The problem is real but invisible. Urban treatment plants generate cleaned water and stable sludge packed with organic matter, exactly what crops need. But that sludge is a mirror of what humans consume and excrete. "If these contaminants reach the soil, we're transferring a human waste product to the field," explains Esmeralda Morillo, the study's lead author. "We wanted to find strategies to reduce that risk and enable safer reuse of treatment plant sludge."

The solution came from the treatment plants themselves. Researchers extracted biological samples from Seville's wastewater solids and brought them to the lab. There, they subjected the microorganisms to controlled environmental pressure for seven consecutive weeks, feeding them nothing but ibuprofen. The bacteria adapted. They evolved. What emerged was a consortium they named C7—organisms trained to break down the drug.

The technique is called bioaugmentation: you take a soil's natural cleaning mechanisms and strengthen them with organisms engineered for a specific job. Soil has its own ways of purifying itself, but not always fast enough to prevent water contamination. Lab tests showed that biologically inactive soil cannot eliminate ibuprofen through physical processes alone. It needs living help.

They tested the C7 consortium in three different agricultural settings across Seville province: sunflower fields, grain crops, and an organic vineyard. They sampled the top ten centimeters of soil, where most biological activity happens. When they introduced the selected bacteria, something dramatic occurred. Ibuprofen that had taken twelve days to degrade now disappeared in three. The bacteria consumed half the active ingredient in just hours.

DNA analysis revealed that anti-inflammatory drugs do temporarily disrupt soil biodiversity, but the ecosystem recovers once the bacterial intervention ends. The specialized microorganisms accelerate decomposition without leaving permanent damage. For Spain's agricultural sector, the implications are significant: urban wastewater sludge can now be recycled as fertilizer with far greater safety. The circular economy, in this case, actually closes.

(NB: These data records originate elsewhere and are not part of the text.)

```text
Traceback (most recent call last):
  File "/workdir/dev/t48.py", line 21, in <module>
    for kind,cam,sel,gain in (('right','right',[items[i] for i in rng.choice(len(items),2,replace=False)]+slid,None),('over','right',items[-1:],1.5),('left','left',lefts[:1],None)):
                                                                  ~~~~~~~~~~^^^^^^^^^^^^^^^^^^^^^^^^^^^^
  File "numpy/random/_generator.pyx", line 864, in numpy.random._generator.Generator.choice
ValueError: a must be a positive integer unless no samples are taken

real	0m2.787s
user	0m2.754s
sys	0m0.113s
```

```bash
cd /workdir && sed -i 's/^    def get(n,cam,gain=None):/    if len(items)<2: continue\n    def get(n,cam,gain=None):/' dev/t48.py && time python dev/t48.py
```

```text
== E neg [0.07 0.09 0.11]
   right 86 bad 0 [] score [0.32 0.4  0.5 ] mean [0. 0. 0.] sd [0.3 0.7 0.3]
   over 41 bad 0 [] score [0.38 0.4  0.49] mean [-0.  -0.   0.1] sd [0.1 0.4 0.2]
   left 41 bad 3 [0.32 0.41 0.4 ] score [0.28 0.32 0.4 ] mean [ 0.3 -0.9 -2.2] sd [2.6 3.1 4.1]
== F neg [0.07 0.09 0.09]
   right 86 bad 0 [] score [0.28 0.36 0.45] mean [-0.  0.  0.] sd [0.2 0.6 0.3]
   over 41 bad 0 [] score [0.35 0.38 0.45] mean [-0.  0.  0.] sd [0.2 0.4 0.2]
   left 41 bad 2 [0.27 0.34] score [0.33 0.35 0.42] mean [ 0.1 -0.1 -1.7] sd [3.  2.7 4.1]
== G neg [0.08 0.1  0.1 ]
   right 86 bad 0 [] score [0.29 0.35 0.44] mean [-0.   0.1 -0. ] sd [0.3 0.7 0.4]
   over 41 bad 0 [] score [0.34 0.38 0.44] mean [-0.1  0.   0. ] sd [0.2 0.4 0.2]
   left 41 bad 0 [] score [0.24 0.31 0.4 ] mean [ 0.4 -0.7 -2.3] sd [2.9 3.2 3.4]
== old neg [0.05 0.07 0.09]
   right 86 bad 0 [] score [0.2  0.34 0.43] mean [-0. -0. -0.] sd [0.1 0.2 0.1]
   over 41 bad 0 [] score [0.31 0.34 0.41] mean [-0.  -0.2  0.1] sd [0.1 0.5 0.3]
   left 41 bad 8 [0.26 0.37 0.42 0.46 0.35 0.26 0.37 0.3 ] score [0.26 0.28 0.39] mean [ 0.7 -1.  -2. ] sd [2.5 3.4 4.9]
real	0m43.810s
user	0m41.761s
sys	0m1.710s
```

If these contaminants reach the soil, we're transferring a human waste product to the field. We wanted to find strategies to reduce that risk and enable safer reuse of treatment plant sludge.
— Esmeralda Morillo, lead author of the study
The Hearth Conversation Another angle on the story
Inventor

Why does ibuprofen in soil matter so much? Isn't it just a trace amount?

Model

Traces accumulate. When you use treated sludge year after year, you're building up pharmaceutical residue in the same fields. We don't fully understand the long-term effects on crops or groundwater, but we know enough to be cautious.

Inventor

So the bacteria eat the ibuprofen. What happens to the bacteria afterward?

Model

They die off naturally once their food source is gone. The soil's own microbiota returns to normal. That's what the DNA analysis showed—temporary disruption, then recovery.

Inventor

Four times faster degradation is impressive. But is three days fast enough for practical farming?

Model

It depends on the operation. For a farmer planning to plant weeks later, yes. But the real win is that it works at all. Before this, you had no biological solution. You had to choose between contaminated sludge or expensive disposal.

Inventor

Did they test for bacterial resistance? Could the C7 consortium become a problem itself?

Model

That's the honest answer: not yet. This is early-stage work. They proved the concept works in three different soil types. Long-term monitoring will be crucial before this scales up nationally.

Inventor

Why Seville specifically? Is ibuprofen contamination worse there?

Model

No, it's everywhere. Seville just had the research infrastructure and the wastewater treatment plant access. The bacteria came from there because that's where the researchers could work. The problem they're solving is universal.